Saturday, September 13, 2008

Archbishop Edwin O'Brien testifies about the moral concerns of the Death Penalty

Testifying in the state capital for the first time since his Oct. 1, 2007, installation as head of the Baltimore Archdiocese, Archbishop O'Brien said Catholic opposition to the death penalty is consistent with the church's respect for the sanctity of human life. He quoted from Pope John Paul II's 1995 encyclical, "The Gospel of Life," which calls for the defense of life from conception to natural death.

"Woven into the fabric of the (pope's) exhortation was an appeal to end capital punishment -- to stand against the killing of even those who have committed murder and, in so doing, have affronted God's dominion and denied their own and their victims' God-given humanity," said Archbishop O'Brien, who was accompanied by Bishop Eugene Sutton of the Episcopal Diocese of Maryland and Bishop John Schol of the United Methodist Church of Maryland.

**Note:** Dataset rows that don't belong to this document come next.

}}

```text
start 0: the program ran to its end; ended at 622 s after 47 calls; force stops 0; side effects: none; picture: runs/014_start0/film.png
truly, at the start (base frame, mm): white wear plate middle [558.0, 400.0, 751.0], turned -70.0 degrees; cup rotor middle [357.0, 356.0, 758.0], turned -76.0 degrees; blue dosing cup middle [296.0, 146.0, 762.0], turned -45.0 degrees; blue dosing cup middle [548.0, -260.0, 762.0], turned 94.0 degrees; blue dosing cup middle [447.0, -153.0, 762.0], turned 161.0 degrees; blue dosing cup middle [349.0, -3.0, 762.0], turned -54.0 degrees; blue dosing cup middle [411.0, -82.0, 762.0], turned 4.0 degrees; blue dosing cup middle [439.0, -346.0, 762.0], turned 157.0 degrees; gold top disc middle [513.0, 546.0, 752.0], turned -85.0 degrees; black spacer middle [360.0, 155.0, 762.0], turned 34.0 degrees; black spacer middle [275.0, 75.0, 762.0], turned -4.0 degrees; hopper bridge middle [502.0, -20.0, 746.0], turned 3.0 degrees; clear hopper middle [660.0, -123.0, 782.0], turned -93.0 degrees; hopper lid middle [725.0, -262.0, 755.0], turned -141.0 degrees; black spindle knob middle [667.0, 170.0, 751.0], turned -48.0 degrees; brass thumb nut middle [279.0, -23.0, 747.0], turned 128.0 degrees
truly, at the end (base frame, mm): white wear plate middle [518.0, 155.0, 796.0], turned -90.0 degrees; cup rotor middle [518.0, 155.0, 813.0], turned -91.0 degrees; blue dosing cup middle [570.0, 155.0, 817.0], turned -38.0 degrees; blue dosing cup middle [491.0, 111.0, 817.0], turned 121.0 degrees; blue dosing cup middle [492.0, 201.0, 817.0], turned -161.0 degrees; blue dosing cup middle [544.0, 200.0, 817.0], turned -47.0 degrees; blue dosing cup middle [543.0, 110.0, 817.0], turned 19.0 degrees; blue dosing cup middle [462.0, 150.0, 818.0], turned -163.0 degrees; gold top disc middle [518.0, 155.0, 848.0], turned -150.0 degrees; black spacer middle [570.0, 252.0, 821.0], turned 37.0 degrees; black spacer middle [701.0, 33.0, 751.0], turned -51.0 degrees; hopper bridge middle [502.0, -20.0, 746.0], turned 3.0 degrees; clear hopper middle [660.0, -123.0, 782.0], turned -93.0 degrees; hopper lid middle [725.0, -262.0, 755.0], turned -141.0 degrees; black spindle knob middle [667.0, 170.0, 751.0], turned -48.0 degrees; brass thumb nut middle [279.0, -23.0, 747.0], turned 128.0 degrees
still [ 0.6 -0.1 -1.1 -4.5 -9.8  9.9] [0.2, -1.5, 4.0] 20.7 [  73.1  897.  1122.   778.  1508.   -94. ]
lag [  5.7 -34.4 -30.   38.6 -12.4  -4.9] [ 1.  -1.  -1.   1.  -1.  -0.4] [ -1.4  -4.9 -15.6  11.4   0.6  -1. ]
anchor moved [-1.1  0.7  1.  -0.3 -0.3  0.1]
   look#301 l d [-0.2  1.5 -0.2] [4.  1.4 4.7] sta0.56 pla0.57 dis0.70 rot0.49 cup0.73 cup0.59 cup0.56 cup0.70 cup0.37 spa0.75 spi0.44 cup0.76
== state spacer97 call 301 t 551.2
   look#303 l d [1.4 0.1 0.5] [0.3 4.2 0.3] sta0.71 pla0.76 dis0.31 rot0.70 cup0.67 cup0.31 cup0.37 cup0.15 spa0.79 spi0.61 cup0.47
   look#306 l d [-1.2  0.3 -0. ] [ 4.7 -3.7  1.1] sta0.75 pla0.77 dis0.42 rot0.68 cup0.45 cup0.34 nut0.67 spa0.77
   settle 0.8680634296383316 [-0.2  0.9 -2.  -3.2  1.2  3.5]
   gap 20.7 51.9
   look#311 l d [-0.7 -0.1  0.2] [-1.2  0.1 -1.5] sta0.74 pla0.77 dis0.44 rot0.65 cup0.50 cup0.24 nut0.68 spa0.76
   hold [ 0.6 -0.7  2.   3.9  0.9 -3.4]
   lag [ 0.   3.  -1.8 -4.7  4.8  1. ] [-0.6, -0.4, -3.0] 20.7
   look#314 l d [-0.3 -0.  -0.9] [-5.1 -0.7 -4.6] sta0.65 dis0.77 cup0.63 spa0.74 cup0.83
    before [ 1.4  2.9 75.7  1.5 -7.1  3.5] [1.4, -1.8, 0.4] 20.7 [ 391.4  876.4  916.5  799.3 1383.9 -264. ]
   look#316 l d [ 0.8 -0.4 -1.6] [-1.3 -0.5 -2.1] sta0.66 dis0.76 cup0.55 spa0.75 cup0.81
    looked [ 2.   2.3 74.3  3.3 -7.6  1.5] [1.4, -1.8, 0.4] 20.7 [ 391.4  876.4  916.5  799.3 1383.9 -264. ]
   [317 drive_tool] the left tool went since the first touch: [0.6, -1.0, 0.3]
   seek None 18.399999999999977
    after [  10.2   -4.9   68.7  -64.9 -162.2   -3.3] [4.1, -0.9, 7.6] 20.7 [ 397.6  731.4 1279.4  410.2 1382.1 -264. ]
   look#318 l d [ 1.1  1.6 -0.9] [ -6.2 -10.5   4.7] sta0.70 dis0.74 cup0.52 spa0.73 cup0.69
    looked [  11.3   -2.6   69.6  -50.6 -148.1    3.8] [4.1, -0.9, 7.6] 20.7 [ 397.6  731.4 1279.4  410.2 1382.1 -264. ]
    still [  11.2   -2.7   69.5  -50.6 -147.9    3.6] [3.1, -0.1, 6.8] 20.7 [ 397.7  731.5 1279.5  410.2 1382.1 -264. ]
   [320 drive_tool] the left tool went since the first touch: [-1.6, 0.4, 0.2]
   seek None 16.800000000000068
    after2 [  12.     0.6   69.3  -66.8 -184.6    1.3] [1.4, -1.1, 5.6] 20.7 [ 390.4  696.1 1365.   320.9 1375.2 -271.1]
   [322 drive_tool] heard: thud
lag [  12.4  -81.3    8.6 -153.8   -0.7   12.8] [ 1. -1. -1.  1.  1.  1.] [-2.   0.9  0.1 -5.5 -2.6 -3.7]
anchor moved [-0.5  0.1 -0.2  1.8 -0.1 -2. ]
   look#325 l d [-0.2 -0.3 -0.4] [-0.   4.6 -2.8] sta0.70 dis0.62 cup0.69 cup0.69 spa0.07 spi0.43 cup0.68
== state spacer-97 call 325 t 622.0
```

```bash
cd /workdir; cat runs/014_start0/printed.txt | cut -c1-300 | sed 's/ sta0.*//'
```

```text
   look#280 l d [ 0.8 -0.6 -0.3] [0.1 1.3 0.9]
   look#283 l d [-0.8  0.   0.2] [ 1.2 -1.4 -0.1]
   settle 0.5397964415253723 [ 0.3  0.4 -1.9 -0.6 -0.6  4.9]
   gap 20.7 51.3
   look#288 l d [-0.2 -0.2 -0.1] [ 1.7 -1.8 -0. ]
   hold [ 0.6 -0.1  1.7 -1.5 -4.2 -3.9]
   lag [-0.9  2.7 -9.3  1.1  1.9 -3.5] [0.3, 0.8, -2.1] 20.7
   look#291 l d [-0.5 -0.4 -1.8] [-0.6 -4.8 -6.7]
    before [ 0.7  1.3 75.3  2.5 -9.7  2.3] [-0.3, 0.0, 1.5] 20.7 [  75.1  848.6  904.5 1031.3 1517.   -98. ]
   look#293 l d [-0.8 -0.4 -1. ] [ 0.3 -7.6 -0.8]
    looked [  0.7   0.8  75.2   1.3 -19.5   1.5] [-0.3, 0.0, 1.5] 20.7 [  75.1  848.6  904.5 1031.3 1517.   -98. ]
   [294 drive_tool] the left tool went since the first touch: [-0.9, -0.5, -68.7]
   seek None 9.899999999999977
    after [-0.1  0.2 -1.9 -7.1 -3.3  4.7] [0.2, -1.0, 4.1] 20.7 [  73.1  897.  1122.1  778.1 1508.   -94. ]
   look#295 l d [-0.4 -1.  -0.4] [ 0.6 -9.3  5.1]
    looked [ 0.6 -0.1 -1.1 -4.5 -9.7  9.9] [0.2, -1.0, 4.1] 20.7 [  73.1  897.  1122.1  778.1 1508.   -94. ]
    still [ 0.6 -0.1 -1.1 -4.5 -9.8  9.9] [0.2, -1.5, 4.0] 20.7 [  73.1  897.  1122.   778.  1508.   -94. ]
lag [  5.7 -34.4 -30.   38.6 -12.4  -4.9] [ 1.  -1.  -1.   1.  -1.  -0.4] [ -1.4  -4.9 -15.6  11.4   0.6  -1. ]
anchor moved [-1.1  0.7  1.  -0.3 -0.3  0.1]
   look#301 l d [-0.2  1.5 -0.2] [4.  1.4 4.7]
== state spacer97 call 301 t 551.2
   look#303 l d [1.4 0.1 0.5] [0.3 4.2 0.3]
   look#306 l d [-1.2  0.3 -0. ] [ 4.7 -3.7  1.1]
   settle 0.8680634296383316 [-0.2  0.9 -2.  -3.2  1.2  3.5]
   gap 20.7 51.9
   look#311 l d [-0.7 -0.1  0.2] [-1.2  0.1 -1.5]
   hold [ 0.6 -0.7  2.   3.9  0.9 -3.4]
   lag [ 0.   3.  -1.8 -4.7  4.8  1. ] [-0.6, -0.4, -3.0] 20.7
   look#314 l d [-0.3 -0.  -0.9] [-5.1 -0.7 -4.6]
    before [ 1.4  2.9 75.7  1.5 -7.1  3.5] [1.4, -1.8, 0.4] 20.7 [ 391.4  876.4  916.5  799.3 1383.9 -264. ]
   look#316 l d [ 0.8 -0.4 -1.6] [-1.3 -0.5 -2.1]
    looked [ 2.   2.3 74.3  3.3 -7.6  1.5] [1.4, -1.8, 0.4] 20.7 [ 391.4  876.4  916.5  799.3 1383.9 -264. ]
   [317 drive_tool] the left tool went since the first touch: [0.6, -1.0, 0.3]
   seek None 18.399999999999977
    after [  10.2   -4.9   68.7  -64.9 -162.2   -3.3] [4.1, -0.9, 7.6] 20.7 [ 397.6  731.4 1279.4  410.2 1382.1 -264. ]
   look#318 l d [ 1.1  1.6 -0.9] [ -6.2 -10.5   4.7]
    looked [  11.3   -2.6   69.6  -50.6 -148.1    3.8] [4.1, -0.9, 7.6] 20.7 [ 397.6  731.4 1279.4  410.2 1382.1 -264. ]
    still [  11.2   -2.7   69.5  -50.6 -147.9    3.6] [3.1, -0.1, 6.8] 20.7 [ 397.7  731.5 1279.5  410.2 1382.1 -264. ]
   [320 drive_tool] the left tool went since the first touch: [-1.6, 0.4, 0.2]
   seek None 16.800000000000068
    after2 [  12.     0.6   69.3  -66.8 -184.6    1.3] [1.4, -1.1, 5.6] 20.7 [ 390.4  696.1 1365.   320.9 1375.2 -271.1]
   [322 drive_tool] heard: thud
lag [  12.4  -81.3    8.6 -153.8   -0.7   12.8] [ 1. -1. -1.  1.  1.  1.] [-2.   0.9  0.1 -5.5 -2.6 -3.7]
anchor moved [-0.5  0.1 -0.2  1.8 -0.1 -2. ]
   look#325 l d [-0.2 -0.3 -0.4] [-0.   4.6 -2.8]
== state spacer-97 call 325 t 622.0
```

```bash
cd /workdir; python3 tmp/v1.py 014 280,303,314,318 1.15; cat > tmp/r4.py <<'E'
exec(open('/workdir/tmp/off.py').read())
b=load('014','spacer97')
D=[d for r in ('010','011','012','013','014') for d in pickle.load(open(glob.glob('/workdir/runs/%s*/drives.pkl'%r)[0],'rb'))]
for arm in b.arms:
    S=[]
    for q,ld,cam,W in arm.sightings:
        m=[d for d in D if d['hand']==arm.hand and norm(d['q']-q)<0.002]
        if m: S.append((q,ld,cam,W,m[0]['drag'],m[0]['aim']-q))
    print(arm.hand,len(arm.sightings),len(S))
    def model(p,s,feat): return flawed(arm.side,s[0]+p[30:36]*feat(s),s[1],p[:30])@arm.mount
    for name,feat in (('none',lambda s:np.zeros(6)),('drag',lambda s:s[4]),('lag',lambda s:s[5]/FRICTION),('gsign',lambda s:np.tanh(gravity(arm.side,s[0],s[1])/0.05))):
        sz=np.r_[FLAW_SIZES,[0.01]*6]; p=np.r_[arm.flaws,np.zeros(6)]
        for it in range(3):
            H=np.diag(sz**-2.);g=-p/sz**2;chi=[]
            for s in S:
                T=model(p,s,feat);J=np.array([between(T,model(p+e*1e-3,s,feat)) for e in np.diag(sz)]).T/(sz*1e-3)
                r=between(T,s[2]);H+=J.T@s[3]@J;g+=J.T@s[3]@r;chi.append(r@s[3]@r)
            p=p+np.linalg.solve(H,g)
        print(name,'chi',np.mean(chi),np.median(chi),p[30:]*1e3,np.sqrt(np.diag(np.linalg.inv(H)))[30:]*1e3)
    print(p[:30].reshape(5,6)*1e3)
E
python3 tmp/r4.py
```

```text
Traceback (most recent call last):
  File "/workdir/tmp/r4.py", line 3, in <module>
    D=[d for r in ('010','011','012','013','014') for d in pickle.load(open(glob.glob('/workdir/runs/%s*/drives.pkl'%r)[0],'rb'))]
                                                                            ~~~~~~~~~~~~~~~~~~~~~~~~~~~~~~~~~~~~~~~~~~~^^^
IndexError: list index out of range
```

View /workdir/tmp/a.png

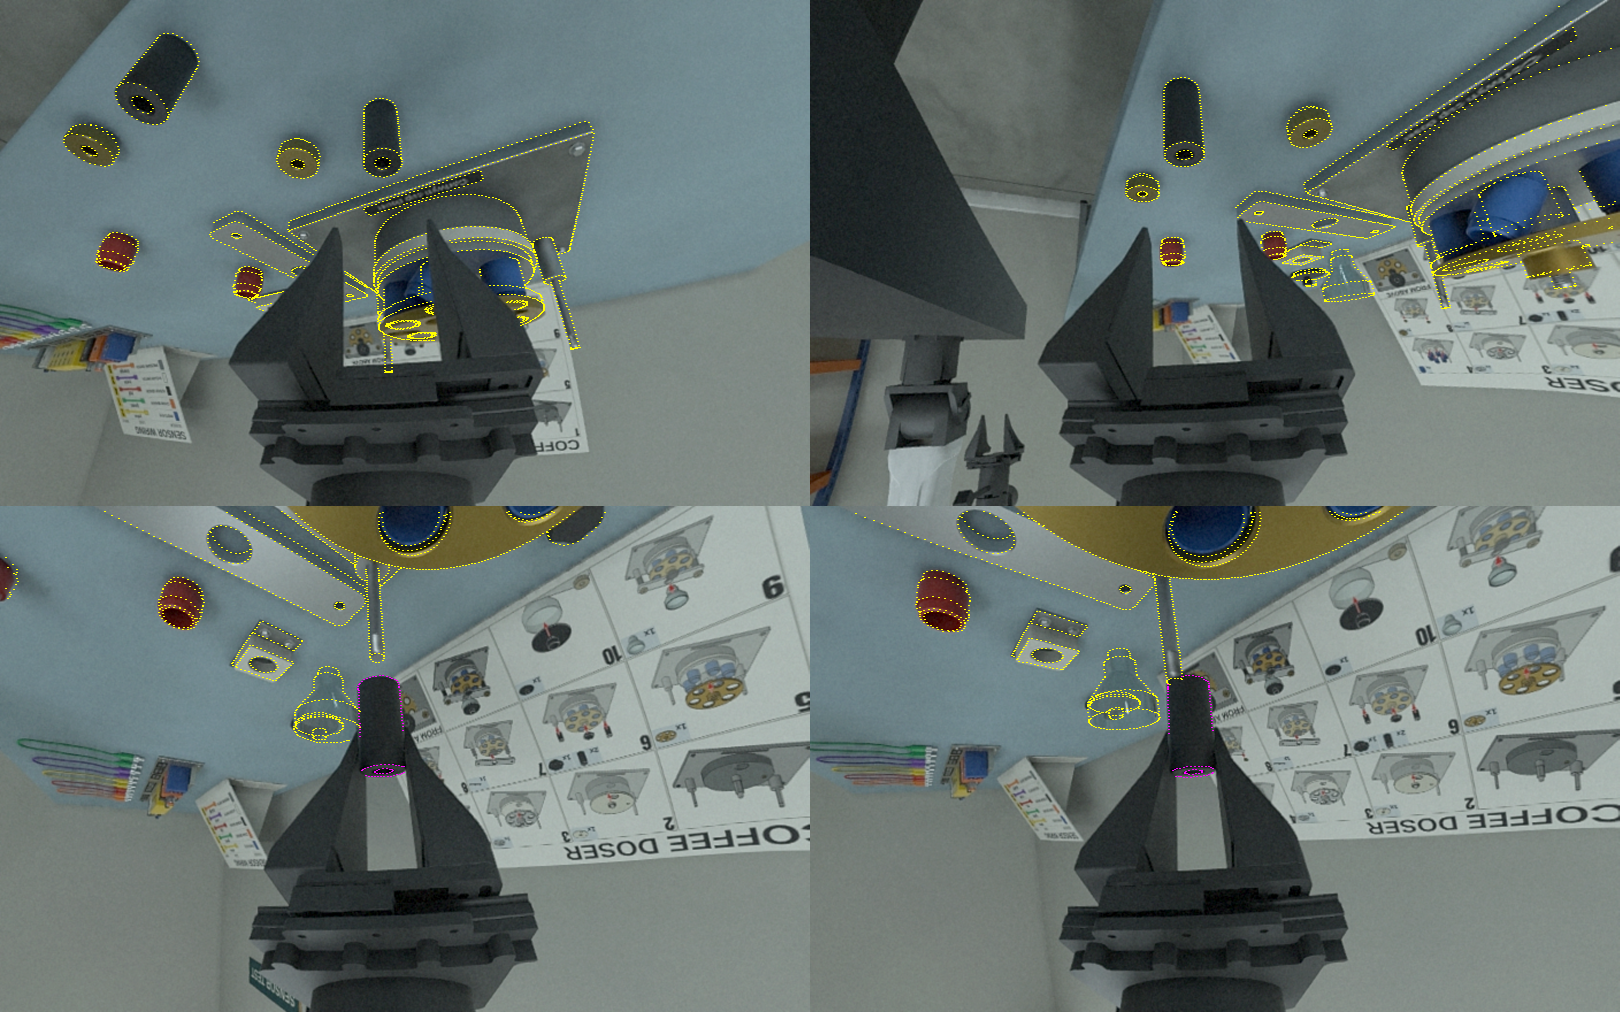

Pope John Paul taught that "bloodless means" of punishment should be employed to protect society, the archbishop said, noting that such means exist in the form of modern prison systems.

Aside from interfering in the life process, denying a criminal the opportunity to repent is what drives the opposition to the death penalty. There are circumstances in which a criminal is can be influencing others from prison to commit crimes and in those circumstances, the penalty is righteous.

As always, the Catechism is our means of discernment. At the end of the day, it is not prohibited as abortion is prohibited.

For this reason, those who legitimately hold authority also have the right to use arms to repel aggressors against the civil community entrusted to their responsibility.

2266 The efforts of the state to curb the spread of behavior harmful to people's rights and to the basic rules of civil society correspond to the requirement of safeguarding the common good. Legitimate public authority has the right and duty to inflict punishment proportionate to the gravity of the offense. Punishment has the primary aim of redressing the disorder introduced by the offense. When it is willingly accepted by the guilty party, it assumes the value of expiation. Punishment then, in addition to defending public order and protecting people's safety, has a medicinal purpose: as far as possible, it must contribute to the correction of the guilty party.67

2267 Assuming that the guilty party's identity and responsibility have been fully determined, the traditional teaching of the Church does not exclude recourse to the death penalty, if this is the only possible way of effectively defending human lives against the unjust aggressor.

The death penalty is over-used and abused. Kudos to +O'Brien for addressing the Commission from the right perspective.